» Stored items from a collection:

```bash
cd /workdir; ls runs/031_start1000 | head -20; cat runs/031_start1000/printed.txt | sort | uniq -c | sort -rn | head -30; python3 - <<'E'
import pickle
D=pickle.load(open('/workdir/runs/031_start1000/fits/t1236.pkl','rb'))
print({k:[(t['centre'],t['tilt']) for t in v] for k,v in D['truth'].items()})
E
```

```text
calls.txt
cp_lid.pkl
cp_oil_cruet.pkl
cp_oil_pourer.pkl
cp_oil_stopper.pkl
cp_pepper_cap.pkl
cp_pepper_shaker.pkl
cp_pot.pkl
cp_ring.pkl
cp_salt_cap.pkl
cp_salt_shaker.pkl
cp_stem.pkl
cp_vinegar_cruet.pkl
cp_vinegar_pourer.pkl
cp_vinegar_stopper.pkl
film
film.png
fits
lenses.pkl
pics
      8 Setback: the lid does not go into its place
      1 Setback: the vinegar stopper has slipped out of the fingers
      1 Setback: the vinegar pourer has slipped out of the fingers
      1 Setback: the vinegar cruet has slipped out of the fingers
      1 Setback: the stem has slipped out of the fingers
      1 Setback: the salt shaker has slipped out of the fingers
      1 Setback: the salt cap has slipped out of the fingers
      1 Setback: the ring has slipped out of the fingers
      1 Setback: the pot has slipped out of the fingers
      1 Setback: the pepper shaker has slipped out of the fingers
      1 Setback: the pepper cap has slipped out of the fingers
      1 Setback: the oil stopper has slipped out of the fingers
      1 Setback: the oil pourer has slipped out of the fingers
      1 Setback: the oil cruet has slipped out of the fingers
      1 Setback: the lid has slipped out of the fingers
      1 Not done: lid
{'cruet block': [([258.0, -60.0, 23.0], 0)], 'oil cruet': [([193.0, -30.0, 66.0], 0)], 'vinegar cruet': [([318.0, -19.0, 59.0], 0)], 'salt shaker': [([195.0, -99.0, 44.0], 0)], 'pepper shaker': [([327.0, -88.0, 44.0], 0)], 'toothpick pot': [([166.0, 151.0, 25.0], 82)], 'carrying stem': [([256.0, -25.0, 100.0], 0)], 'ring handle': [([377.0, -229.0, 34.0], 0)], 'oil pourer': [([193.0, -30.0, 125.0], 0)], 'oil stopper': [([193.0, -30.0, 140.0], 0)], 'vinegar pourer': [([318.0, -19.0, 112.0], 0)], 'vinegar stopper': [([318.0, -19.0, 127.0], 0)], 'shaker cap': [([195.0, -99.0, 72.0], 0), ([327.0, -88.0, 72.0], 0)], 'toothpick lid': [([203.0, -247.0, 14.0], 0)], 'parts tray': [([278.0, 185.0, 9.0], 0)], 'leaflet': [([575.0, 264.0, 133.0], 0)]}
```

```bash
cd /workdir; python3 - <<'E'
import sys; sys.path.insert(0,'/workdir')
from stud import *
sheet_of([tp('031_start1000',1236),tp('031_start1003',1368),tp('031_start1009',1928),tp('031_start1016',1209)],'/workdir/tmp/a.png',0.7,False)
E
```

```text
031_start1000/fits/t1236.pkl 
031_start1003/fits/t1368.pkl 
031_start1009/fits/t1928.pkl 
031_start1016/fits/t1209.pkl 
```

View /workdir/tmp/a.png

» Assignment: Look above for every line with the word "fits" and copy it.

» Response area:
D=pickle.load(open('/workdir/runs/031_start1000/fits/t1236.pkl','rb'))
fits
031_start1000/fits/t1236.pkl 
031_start1003/fits/t1368.pkl 
031_start1009/fits/t1928.pkl 
031_start1016/fits/t1209.pkl 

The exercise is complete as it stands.